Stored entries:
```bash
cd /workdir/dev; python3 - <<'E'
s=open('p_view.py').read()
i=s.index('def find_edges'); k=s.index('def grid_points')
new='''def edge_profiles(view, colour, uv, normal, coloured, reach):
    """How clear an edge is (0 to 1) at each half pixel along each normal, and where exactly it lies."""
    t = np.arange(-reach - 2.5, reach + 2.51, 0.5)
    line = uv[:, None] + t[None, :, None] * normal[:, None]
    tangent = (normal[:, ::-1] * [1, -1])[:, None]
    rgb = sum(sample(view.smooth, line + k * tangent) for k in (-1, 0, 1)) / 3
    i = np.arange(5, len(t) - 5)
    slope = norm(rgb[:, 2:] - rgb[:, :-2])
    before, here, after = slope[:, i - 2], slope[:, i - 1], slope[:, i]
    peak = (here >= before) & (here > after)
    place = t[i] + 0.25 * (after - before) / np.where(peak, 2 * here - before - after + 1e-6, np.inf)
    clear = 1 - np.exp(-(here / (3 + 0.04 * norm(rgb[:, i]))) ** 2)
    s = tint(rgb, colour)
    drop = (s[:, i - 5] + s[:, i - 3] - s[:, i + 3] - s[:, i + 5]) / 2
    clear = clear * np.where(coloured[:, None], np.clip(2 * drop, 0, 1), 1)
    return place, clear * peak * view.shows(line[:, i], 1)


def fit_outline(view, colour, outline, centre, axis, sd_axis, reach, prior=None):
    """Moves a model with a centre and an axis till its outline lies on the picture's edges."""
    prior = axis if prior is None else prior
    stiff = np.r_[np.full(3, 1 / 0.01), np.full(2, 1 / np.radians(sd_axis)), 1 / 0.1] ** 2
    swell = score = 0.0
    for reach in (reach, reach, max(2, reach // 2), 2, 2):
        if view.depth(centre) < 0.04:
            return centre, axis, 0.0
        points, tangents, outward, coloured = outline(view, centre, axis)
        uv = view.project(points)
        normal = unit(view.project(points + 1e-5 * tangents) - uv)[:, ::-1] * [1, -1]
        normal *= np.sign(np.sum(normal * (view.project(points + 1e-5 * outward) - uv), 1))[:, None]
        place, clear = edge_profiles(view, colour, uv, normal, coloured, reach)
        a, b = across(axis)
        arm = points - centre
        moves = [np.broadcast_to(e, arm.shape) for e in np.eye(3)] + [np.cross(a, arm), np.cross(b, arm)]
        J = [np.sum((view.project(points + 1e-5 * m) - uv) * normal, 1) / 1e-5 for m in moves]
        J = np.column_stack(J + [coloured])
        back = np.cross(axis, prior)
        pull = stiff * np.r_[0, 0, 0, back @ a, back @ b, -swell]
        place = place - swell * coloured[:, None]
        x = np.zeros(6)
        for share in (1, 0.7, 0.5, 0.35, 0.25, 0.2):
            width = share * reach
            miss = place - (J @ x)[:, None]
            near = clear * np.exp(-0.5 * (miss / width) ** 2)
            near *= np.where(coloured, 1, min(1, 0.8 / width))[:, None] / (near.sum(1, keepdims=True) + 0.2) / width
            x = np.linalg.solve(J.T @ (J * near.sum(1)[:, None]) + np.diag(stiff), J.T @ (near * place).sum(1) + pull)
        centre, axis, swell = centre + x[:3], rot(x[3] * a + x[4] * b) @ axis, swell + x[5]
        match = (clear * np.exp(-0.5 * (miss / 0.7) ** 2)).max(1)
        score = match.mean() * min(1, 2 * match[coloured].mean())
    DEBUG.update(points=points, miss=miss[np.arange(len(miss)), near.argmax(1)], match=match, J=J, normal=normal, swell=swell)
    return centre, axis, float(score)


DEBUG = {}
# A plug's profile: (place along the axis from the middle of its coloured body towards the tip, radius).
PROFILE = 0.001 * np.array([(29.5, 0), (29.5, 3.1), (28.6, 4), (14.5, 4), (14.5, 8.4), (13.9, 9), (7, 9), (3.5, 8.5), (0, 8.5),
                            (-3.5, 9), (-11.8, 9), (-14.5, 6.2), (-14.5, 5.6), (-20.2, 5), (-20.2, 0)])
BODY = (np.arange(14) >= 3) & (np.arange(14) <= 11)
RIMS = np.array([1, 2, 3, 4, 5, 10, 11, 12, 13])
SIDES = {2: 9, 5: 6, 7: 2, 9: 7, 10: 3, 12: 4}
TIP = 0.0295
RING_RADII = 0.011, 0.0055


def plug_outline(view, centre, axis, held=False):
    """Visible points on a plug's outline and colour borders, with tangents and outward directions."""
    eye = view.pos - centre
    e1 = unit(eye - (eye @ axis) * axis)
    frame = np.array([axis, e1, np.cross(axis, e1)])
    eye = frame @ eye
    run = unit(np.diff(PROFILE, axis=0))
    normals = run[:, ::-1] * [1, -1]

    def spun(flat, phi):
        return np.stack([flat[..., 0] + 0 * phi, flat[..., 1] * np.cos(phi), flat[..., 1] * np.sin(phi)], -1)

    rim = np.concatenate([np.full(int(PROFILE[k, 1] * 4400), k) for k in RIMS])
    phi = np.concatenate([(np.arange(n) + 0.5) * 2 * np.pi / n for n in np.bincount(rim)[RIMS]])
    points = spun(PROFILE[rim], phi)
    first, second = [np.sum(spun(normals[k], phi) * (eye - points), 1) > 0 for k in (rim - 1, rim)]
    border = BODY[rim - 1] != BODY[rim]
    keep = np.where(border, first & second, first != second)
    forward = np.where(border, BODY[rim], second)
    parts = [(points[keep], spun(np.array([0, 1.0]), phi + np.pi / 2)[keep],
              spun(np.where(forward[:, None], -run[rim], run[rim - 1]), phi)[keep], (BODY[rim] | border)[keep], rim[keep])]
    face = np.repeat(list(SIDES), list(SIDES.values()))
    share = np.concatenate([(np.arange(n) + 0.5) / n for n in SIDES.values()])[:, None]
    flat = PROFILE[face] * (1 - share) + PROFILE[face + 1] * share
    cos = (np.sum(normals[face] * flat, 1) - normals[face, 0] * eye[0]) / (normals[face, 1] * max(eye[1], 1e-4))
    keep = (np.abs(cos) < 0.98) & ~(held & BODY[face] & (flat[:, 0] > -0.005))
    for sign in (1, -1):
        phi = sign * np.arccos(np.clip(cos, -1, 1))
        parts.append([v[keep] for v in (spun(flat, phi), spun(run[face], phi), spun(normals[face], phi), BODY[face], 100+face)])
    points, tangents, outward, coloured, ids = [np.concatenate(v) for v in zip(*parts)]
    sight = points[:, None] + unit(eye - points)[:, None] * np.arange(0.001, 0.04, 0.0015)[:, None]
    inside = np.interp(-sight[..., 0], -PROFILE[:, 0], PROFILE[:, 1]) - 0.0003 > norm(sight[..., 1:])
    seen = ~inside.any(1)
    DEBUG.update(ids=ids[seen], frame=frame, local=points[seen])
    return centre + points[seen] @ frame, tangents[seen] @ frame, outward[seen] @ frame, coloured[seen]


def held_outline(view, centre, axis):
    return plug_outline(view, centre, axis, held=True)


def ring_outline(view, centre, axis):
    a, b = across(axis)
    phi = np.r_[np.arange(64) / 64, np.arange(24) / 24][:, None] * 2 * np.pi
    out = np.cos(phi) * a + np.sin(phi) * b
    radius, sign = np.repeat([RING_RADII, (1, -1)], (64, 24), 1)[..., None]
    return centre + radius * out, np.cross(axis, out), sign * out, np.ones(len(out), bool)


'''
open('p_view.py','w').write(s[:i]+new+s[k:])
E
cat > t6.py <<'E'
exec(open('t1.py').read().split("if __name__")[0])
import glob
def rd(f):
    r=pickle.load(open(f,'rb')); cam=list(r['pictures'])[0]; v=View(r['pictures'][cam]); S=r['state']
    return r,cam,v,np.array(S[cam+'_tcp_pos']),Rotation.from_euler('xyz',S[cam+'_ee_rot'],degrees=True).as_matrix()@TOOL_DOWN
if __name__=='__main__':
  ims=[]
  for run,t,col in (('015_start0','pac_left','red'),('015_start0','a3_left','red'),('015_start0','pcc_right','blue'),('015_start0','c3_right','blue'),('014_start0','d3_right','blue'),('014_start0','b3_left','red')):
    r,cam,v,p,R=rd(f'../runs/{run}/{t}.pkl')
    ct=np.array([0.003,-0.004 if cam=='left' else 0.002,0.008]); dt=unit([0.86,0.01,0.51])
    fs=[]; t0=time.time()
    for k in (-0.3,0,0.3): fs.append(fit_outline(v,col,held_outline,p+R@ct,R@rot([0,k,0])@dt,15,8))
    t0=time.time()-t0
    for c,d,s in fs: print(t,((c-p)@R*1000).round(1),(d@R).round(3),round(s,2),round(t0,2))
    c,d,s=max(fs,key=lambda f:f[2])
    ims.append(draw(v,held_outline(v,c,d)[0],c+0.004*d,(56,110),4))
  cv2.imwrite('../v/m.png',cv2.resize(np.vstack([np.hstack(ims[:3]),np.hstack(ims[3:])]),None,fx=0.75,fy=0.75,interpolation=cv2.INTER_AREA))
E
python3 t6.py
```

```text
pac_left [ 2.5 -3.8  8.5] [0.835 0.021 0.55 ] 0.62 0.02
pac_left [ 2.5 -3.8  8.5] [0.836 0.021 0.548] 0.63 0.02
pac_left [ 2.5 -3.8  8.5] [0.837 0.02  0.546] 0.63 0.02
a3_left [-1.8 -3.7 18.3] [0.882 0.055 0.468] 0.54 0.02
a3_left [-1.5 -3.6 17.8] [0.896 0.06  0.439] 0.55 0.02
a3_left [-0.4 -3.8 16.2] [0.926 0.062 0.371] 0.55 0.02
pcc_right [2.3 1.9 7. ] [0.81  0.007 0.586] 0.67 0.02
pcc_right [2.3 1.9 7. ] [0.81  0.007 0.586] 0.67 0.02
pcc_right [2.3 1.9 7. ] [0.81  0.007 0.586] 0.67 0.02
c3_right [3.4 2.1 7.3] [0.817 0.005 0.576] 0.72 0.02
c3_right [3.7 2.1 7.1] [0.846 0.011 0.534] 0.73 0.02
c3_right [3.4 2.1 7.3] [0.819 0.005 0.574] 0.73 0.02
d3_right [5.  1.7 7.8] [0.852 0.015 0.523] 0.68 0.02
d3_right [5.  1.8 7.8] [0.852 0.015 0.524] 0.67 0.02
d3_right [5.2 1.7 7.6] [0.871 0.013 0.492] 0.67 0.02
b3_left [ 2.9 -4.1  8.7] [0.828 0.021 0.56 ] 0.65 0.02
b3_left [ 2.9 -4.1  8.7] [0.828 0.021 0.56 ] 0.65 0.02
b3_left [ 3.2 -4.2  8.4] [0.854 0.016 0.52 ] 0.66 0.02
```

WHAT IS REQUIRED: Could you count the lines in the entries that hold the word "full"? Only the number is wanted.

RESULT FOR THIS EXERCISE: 2